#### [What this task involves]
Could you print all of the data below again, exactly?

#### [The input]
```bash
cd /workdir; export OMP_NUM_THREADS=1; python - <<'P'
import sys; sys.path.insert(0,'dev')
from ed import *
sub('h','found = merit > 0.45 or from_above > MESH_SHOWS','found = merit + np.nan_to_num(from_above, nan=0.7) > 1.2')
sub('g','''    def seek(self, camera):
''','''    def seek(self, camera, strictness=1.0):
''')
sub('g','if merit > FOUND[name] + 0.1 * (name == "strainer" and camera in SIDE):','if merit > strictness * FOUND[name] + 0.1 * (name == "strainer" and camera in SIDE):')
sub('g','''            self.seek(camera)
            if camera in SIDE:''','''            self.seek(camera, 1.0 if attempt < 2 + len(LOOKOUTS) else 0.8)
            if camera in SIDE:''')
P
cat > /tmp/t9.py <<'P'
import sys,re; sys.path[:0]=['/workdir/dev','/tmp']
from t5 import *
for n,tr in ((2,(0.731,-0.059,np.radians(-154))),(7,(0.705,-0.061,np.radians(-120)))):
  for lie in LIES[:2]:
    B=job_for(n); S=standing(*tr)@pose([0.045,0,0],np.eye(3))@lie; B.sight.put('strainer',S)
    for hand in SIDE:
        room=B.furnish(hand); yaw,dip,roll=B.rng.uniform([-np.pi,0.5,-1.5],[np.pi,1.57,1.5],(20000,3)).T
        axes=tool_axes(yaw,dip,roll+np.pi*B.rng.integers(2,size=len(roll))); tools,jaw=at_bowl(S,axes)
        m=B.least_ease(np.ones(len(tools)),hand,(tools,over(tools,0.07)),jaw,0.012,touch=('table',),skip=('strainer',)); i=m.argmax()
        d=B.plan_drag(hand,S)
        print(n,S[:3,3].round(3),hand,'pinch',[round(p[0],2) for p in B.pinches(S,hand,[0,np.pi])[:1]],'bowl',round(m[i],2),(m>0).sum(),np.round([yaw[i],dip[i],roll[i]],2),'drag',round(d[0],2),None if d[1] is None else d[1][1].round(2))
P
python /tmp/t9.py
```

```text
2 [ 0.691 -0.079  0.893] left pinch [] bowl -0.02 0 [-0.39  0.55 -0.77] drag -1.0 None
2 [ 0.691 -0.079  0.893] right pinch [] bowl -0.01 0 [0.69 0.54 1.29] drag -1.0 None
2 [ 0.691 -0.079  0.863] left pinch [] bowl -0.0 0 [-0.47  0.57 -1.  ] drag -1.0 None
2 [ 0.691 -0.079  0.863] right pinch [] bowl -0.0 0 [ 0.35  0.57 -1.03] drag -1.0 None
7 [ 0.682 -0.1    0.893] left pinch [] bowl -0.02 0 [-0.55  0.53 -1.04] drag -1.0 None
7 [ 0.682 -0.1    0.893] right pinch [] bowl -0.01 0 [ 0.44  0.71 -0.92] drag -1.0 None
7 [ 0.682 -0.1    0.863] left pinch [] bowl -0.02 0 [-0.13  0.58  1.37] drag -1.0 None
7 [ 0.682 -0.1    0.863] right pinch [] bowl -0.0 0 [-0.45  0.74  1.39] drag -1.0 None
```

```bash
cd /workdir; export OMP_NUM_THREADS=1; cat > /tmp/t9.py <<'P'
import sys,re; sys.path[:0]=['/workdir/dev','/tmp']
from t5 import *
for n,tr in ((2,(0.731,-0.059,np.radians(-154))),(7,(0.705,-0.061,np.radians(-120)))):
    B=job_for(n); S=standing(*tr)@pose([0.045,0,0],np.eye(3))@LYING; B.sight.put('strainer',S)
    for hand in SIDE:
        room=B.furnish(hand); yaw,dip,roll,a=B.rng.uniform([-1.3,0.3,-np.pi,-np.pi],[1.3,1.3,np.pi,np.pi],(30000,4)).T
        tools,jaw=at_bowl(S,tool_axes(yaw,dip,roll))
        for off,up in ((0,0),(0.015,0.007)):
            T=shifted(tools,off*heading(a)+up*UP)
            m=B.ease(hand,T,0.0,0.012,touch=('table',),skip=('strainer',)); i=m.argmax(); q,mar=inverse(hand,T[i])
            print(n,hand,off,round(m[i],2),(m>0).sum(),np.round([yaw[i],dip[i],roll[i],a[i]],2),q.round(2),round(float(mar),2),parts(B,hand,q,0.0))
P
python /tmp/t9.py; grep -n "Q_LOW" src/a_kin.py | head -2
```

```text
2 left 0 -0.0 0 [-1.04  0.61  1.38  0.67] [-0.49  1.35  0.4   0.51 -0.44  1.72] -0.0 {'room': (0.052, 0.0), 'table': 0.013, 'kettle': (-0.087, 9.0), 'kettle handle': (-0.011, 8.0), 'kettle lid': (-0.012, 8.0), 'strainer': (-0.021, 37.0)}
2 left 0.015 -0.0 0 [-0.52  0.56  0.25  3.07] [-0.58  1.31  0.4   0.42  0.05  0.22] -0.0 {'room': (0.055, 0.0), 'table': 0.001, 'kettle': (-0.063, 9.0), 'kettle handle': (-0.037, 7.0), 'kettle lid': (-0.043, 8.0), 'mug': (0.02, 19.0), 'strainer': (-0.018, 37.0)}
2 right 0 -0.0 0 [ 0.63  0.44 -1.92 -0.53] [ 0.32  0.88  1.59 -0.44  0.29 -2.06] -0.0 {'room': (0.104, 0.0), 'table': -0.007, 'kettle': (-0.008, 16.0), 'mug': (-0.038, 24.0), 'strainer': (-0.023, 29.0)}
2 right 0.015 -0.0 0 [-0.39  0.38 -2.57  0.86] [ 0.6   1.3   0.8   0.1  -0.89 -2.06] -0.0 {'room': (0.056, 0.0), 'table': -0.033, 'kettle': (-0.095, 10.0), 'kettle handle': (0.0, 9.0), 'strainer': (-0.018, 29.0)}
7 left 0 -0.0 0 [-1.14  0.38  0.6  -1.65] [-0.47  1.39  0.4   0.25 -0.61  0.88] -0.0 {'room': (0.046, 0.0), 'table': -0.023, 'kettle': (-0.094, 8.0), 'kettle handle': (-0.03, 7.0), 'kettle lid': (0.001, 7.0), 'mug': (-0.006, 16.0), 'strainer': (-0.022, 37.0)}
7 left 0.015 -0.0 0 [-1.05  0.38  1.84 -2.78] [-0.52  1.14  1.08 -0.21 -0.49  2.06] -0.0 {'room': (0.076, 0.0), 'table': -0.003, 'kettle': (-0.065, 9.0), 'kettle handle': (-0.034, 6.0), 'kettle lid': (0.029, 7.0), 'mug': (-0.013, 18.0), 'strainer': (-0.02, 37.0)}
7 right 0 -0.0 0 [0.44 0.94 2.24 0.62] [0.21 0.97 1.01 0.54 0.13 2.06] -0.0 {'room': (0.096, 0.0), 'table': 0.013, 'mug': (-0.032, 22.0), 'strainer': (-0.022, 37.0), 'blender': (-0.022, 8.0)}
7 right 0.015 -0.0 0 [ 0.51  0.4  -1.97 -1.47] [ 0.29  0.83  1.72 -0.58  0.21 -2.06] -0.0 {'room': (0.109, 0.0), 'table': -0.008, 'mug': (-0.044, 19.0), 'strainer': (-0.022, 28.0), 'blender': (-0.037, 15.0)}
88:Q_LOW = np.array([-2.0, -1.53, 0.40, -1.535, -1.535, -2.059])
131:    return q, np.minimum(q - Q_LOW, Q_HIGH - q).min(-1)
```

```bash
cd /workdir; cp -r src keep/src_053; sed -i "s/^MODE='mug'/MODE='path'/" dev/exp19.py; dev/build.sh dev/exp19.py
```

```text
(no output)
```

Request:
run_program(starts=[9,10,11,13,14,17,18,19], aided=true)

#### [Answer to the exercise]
```bash
cd /workdir; export OMP_NUM_THREADS=1; python - <<'P'
import sys; sys.path.insert(0,'dev')
from ed import *
sub('h','found = merit > 0.45 or from_above > MESH_SHOWS','found = merit + np.nan_to_num(from_above, nan=0.7) > 1.2')
sub('g','''    def seek(self, camera):
''','''    def seek(self, camera, strictness=1.0):
''')
sub('g','if merit > FOUND[name] + 0.1 * (name == "strainer" and camera in SIDE):','if merit > strictness * FOUND[name] + 0.1 * (name == "strainer" and camera in SIDE):')
sub('g','''            self.seek(camera)
            if camera in SIDE:''','''            self.seek(camera, 1.0 if attempt < 2 + len(LOOKOUTS) else 0.8)
            if camera in SIDE:''')
P
cat > /tmp/t9.py <<'P'
import sys,re; sys.path[:0]=['/workdir/dev','/tmp']
from t5 import *
for n,tr in ((2,(0.731,-0.059,np.radians(-154))),(7,(0.705,-0.061,np.radians(-120)))):
  for lie in LIES[:2]:
    B=job_for(n); S=standing(*tr)@pose([0.045,0,0],np.eye(3))@lie; B.sight.put('strainer',S)
    for hand in SIDE:
        room=B.furnish(hand); yaw,dip,roll=B.rng.uniform([-np.pi,0.5,-1.5],[np.pi,1.57,1.5],(20000,3)).T
        axes=tool_axes(yaw,dip,roll+np.pi*B.rng.integers(2,size=len(roll))); tools,jaw=at_bowl(S,axes)
        m=B.least_ease(np.ones(len(tools)),hand,(tools,over(tools,0.07)),jaw,0.012,touch=('table',),skip=('strainer',)); i=m.argmax()
        d=B.plan_drag(hand,S)
        print(n,S[:3,3].round(3),hand,'pinch',[round(p[0],2) for p in B.pinches(S,hand,[0,np.pi])[:1]],'bowl',round(m[i],2),(m>0).sum(),np.round([yaw[i],dip[i],roll[i]],2),'drag',round(d[0],2),None if d[1] is None else d[1][1].round(2))
P
python /tmp/t9.py
```

```text
2 [ 0.691 -0.079  0.893] left pinch [] bowl -0.02 0 [-0.39  0.55 -0.77] drag -1.0 None
2 [ 0.691 -0.079  0.893] right pinch [] bowl -0.01 0 [0.69 0.54 1.29] drag -1.0 None
2 [ 0.691 -0.079  0.863] left pinch [] bowl -0.0 0 [-0.47  0.57 -1.  ] drag -1.0 None
2 [ 0.691 -0.079  0.863] right pinch [] bowl -0.0 0 [ 0.35  0.57 -1.03] drag -1.0 None
7 [ 0.682 -0.1    0.893] left pinch [] bowl -0.02 0 [-0.55  0.53 -1.04] drag -1.0 None
7 [ 0.682 -0.1    0.893] right pinch [] bowl -0.01 0 [ 0.44  0.71 -0.92] drag -1.0 None
7 [ 0.682 -0.1    0.863] left pinch [] bowl -0.02 0 [-0.13  0.58  1.37] drag -1.0 None
7 [ 0.682 -0.1    0.863] right pinch [] bowl -0.0 0 [-0.45  0.74  1.39] drag -1.0 None
```

```bash
cd /workdir; export OMP_NUM_THREADS=1; cat > /tmp/t9.py <<'P'
import sys,re; sys.path[:0]=['/workdir/dev','/tmp']
from t5 import *
for n,tr in ((2,(0.731,-0.059,np.radians(-154))),(7,(0.705,-0.061,np.radians(-120)))):
    B=job_for(n); S=standing(*tr)@pose([0.045,0,0],np.eye(3))@LYING; B.sight.put('strainer',S)
    for hand in SIDE:
        room=B.furnish(hand); yaw,dip,roll,a=B.rng.uniform([-1.3,0.3,-np.pi,-np.pi],[1.3,1.3,np.pi,np.pi],(30000,4)).T
        tools,jaw=at_bowl(S,tool_axes(yaw,dip,roll))
        for off,up in ((0,0),(0.015,0.007)):
            T=shifted(tools,off*heading(a)+up*UP)
            m=B.ease(hand,T,0.0,0.012,touch=('table',),skip=('strainer',)); i=m.argmax(); q,mar=inverse(hand,T[i])
            print(n,hand,off,round(m[i],2),(m>0).sum(),np.round([yaw[i],dip[i],roll[i],a[i]],2),q.round(2),round(float(mar),2),parts(B,hand,q,0.0))
P
python /tmp/t9.py; grep -n "Q_LOW" src/a_kin.py | head -2
```

```text
2 left 0 -0.0 0 [-1.04  0.61  1.38  0.67] [-0.49  1.35  0.4   0.51 -0.44  1.72] -0.0 {'room': (0.052, 0.0), 'table': 0.013, 'kettle': (-0.087, 9.0), 'kettle handle': (-0.011, 8.0), 'kettle lid': (-0.012, 8.0), 'strainer': (-0.021, 37.0)}
2 left 0.015 -0.0 0 [-0.52  0.56  0.25  3.07] [-0.58  1.31  0.4   0.42  0.05  0.22] -0.0 {'room': (0.055, 0.0), 'table': 0.001, 'kettle': (-0.063, 9.0), 'kettle handle': (-0.037, 7.0), 'kettle lid': (-0.043, 8.0), 'mug': (0.02, 19.0), 'strainer': (-0.018, 37.0)}
2 right 0 -0.0 0 [ 0.63  0.44 -1.92 -0.53] [ 0.32  0.88  1.59 -0.44  0.29 -2.06] -0.0 {'room': (0.104, 0.0), 'table': -0.007, 'kettle': (-0.008, 16.0), 'mug': (-0.038, 24.0), 'strainer': (-0.023, 29.0)}
2 right 0.015 -0.0 0 [-0.39  0.38 -2.57  0.86] [ 0.6   1.3   0.8   0.1  -0.89 -2.06] -0.0 {'room': (0.056, 0.0), 'table': -0.033, 'kettle': (-0.095, 10.0), 'kettle handle': (0.0, 9.0), 'strainer': (-0.018, 29.0)}
7 left 0 -0.0 0 [-1.14  0.38  0.6  -1.65] [-0.47  1.39  0.4   0.25 -0.61  0.88] -0.0 {'room': (0.046, 0.0), 'table': -0.023, 'kettle': (-0.094, 8.0), 'kettle handle': (-0.03, 7.0), 'kettle lid': (0.001, 7.0), 'mug': (-0.006, 16.0), 'strainer': (-0.022, 37.0)}
7 left 0.015 -0.0 0 [-1.05  0.38  1.84 -2.78] [-0.52  1.14  1.08 -0.21 -0.49  2.06] -0.0 {'room': (0.076, 0.0), 'table': -0.003, 'kettle': (-0.065, 9.0), 'kettle handle': (-0.034, 6.0), 'kettle lid': (0.029, 7.0), 'mug': (-0.013, 18.0), 'strainer': (-0.02, 37.0)}
7 right 0 -0.0 0 [0.44 0.94 2.24 0.62] [0.21 0.97 1.01 0.54 0.13 2.06] -0.0 {'room': (0.096, 0.0), 'table': 0.013, 'mug': (-0.032, 22.0), 'strainer': (-0.022, 37.0), 'blender': (-0.022, 8.0)}
7 right 0.015 -0.0 0 [ 0.51  0.4  -1.97 -1.47] [ 0.29  0.83  1.72 -0.58  0.21 -2.06] -0.0 {'room': (0.109, 0.0), 'table': -0.008, 'mug': (-0.044, 19.0), 'strainer': (-0.022, 28.0), 'blender': (-0.037, 15.0)}
88:Q_LOW = np.array([-2.0, -1.53, 0.40, -1.535, -1.535, -2.059])
131:    return q, np.minimum(q - Q_LOW, Q_HIGH - q).min(-1)
```

```bash
cd /workdir; cp -r src keep/src_053; sed -i "s/^MODE='mug'/MODE='path'/" dev/exp19.py; dev/build.sh dev/exp19.py
```

```text
(no output)
```

Request:
run_program(starts=[9,10,11,13,14,17,18,19], aided=true)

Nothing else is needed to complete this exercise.